For more about these three roles, see New Tech Friends on the Marketing Block, which is based on conversations with Cruce and Buddy Scalera.

For more about data scientists, see Why Marketers Need to Think Like Data Scientists (And How to Do It), based on Katrina Neal’s talks at ICC and CMWorld.

Keep getting savvier with images and video

It’s not news that marketers need to make smart use of images and video. What’s new for 2018 is that you need to make smarter use of images and video.
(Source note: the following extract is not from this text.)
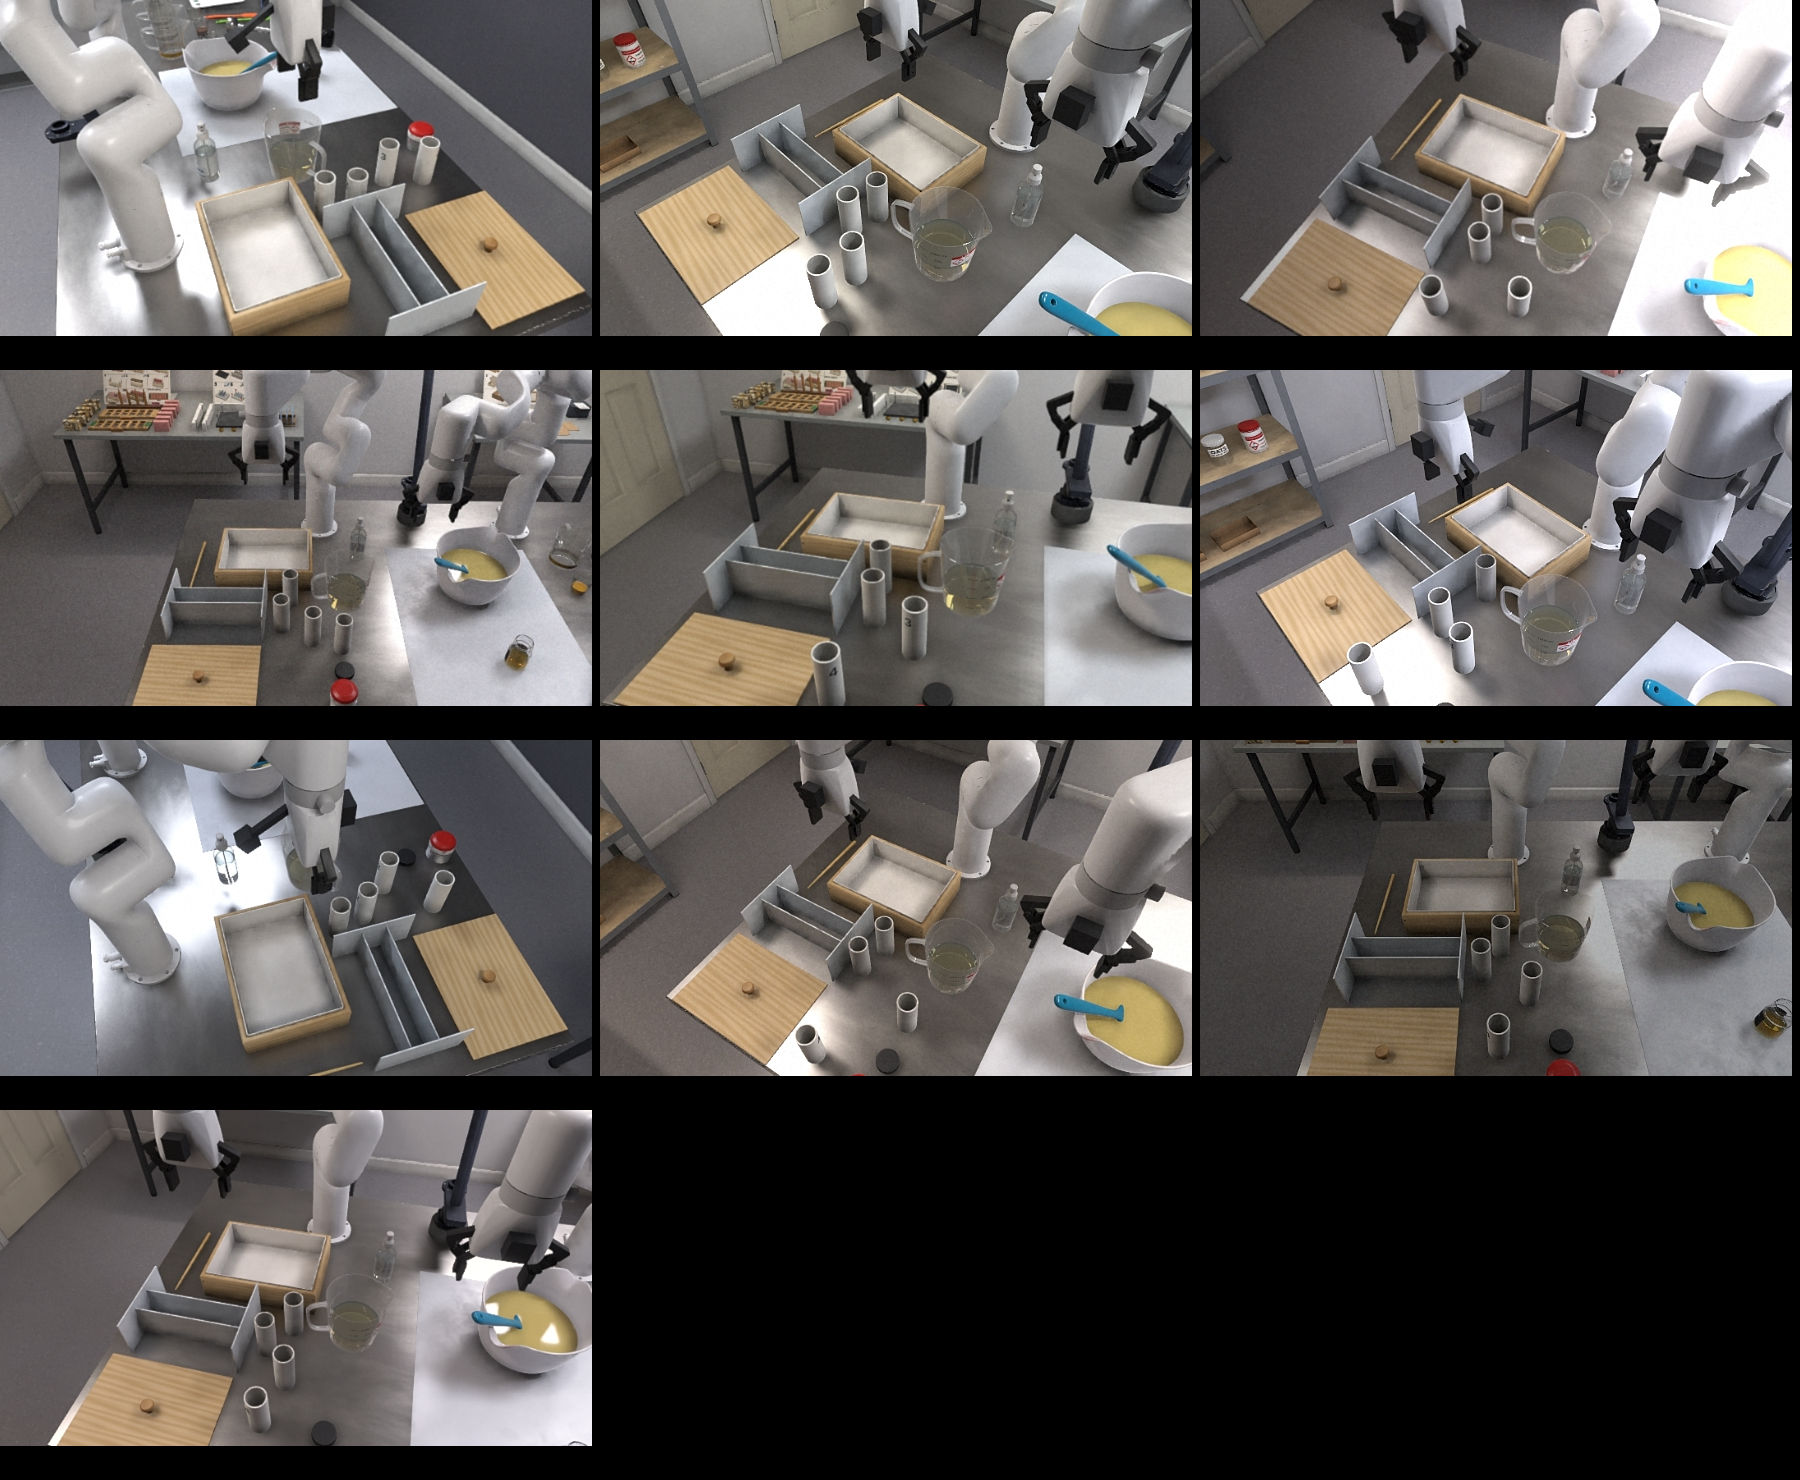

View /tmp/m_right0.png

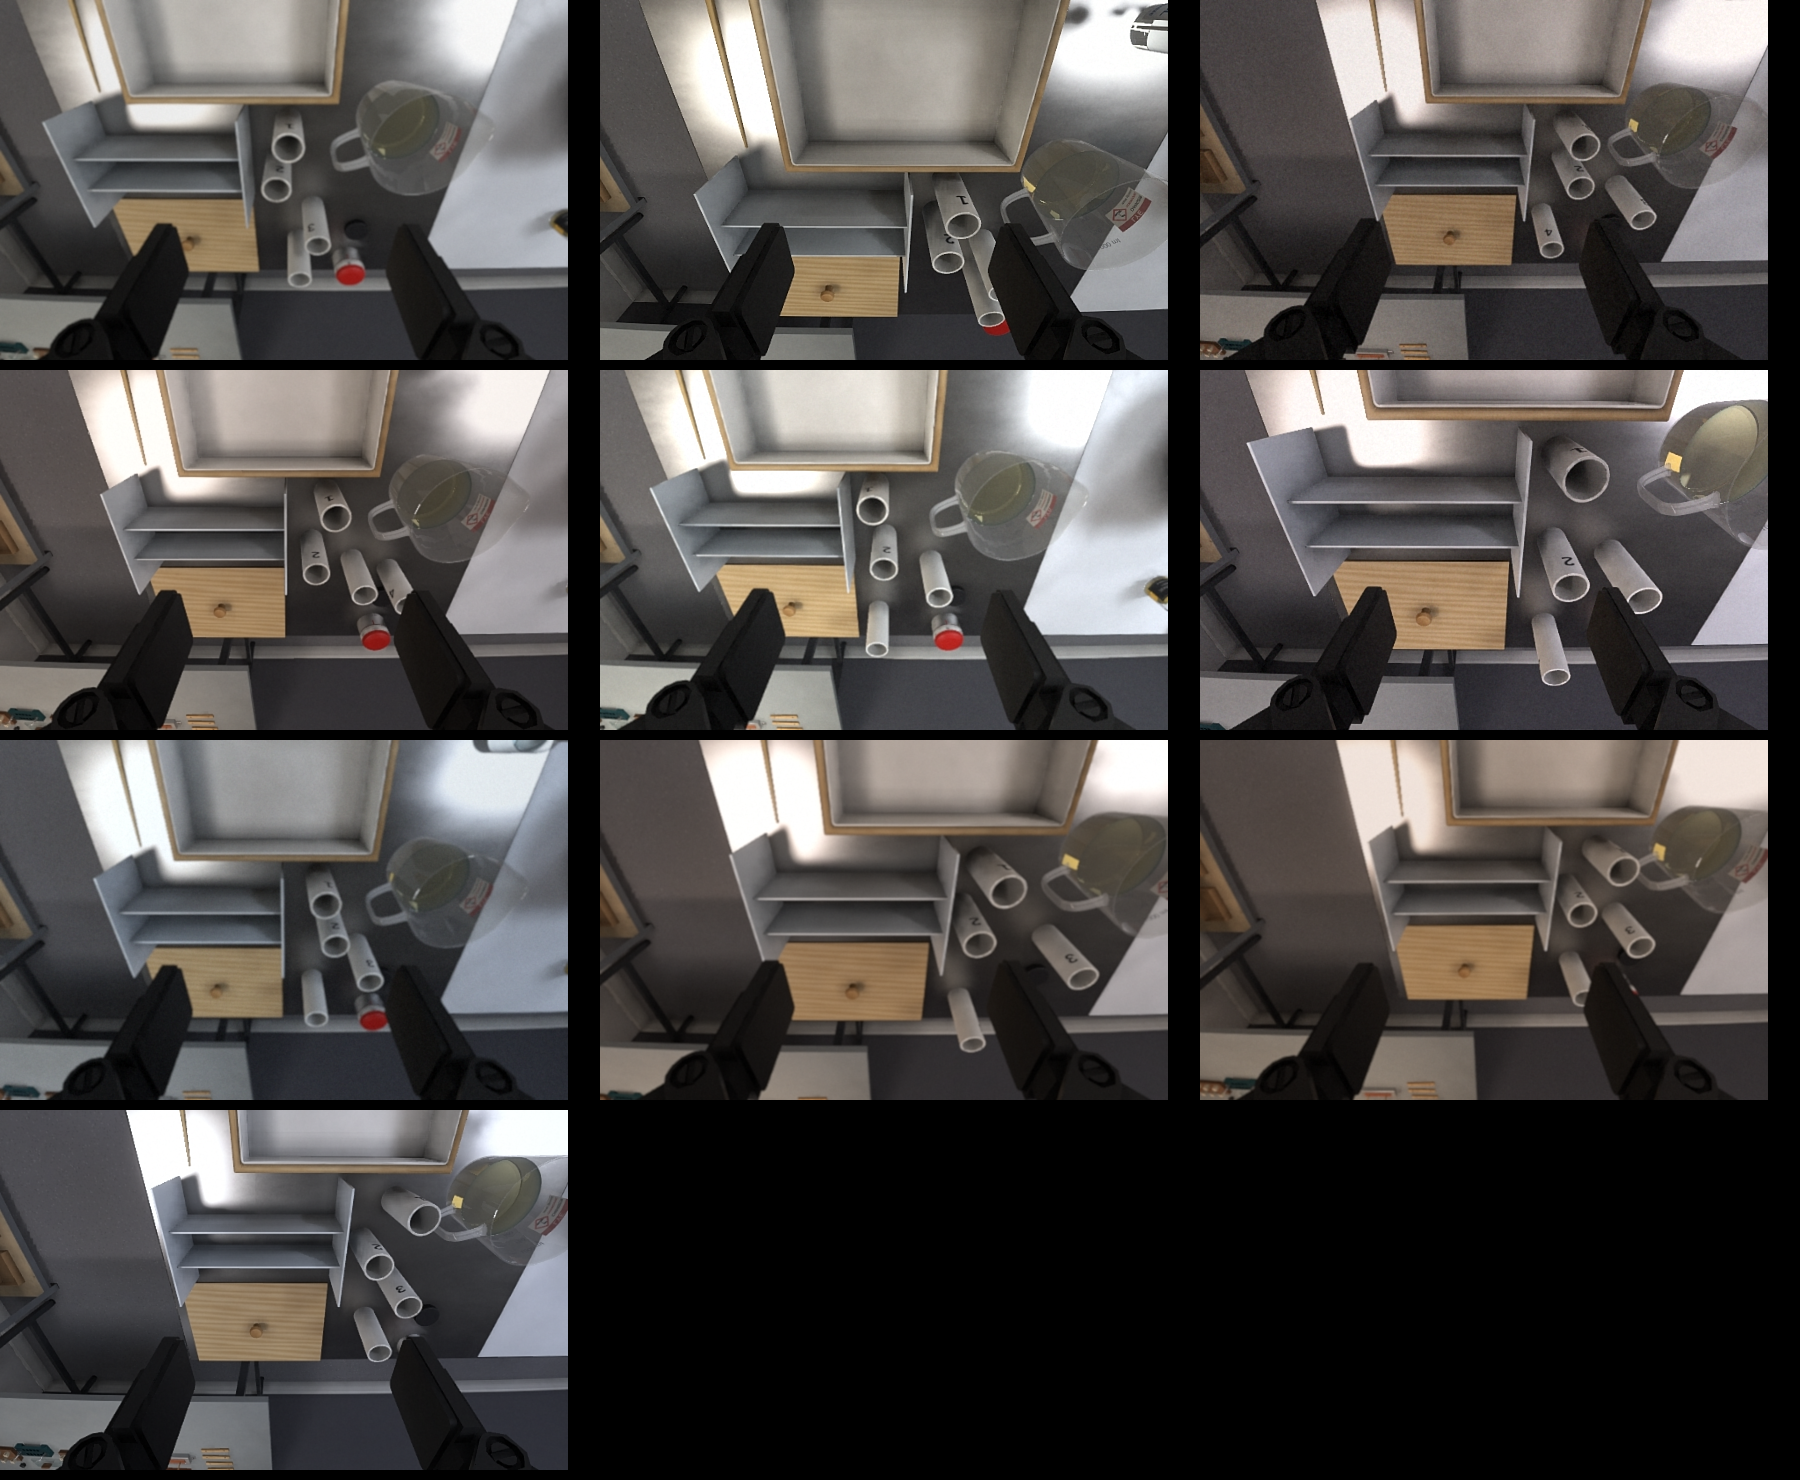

Provide images that work on any device

When it comes to your web-based visual content, you must do more than choose which images to use; you have to make sure that those images work for screens of all sizes. If the same image works for all screen sizes, great. Upload one file, and you’re good to go.

Not all images make your life that easy. Sometimes it’s worth your while to provide versions of an image to give people what they need from the image on any device.

In his ICC talk, Creating and Executing a Visual Content Strategy That Scales, Buddy Scalera, senior director of content strategy at The Medicines Company, says he’s all for single-sourcing … except when he’s not. He advocates for what he and others call “COPE mostly” (COPE-M), especially when it comes to images. (COPE stands for “create once, publish everywhere.”)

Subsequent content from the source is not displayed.